Владимир промолчал, сосредоточившись на игре. На поле киевляне попытались опять атаковать, но перехватив во время паса мяч, Бесков передал его Ильину, на крайний левый фланг. Контратака москвичей казалось неотразимой, Ильин и другой форвард москвичей, Якушин, обошли всех и приближались к воротам. Удар! Но мяч не долетел до ворот, его перехватил маленький, юркий, появившийся на траектории удара словно из воздуха полузащитник.

— Этот тоже из новых, — прокомментировал Торопецкий. Диктор объявил, что мяч отбил Александр Скоцень. — Ага, это с освобожденной Украины.

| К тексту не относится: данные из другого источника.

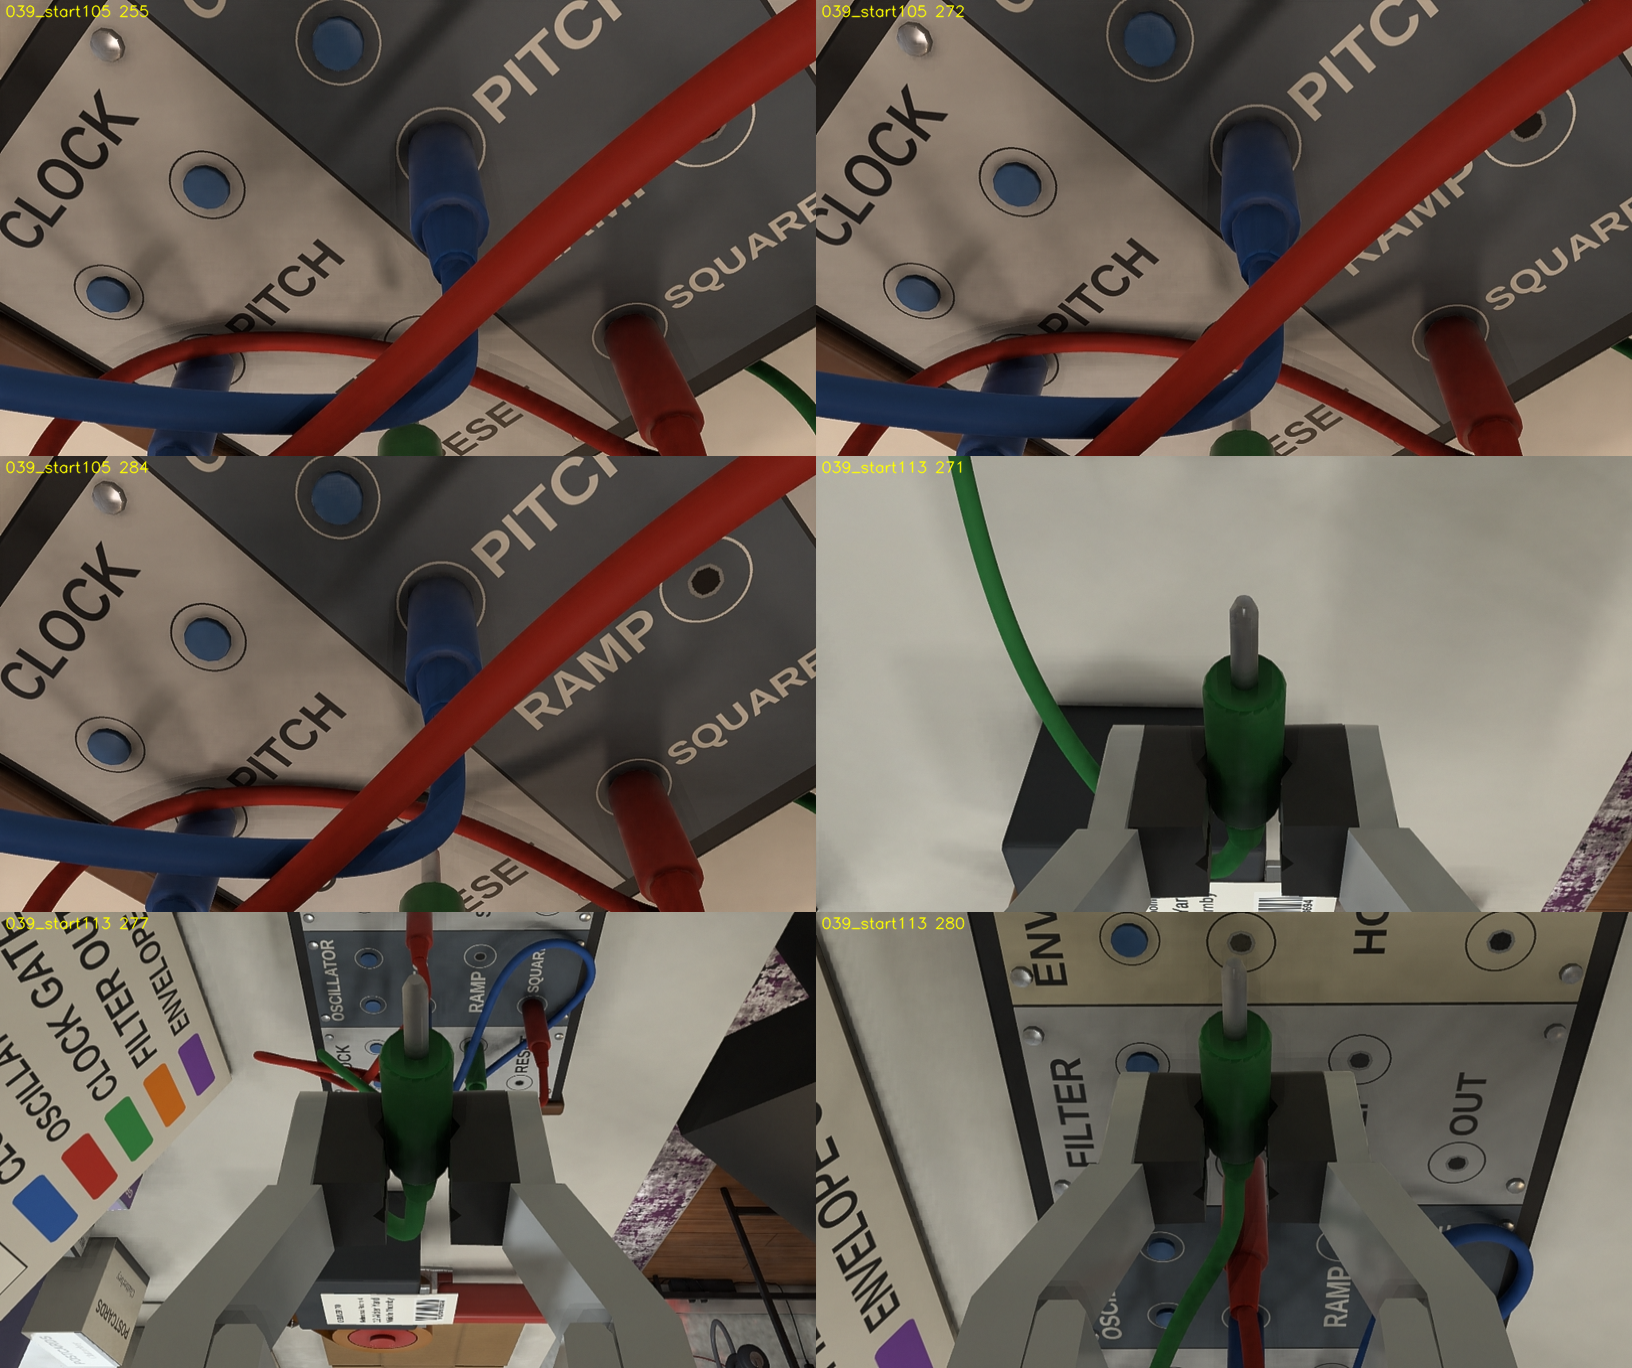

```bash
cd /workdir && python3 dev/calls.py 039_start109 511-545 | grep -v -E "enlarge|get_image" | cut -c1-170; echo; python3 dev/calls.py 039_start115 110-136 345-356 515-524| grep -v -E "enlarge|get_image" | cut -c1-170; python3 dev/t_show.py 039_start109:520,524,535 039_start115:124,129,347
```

Оставшееся время первого тайма прошло в атаках и контратаках. Обе команды играли как никогда напористо, но ни одного гола забить так и не смогли.

Второй же тайм начался с мощной атаки москвичей. Опять точными пасами передавая мяч от ноги к ноге, вперед вырвалась пара Ильин — Якушин. Тогда сбежавшиеся к ним киевляне, казалось, надежно заблокировали от них ворота и тут последовал неожиданный пас Якушина Бескову. Новый удар! Гол!

Обрадованные москвичи оттянулись на свою половину поля, стремясь передохнуть после атаки. Но тут неожиданно атаковали гости. Киевский нападающий нанес внезапный и неотразимый удар издалека. Мяч попал в девятку. Стадион взревел. Через некоторое время в репродукторы сообщили повторно, что гол забил нападающий Шиловский.

— Эх, голлер, голлер, Дорохова на тебя нет! — осуждающе крикнул сосед. А сверху радостно комментировал происшедшее болевший за киевлян украинец.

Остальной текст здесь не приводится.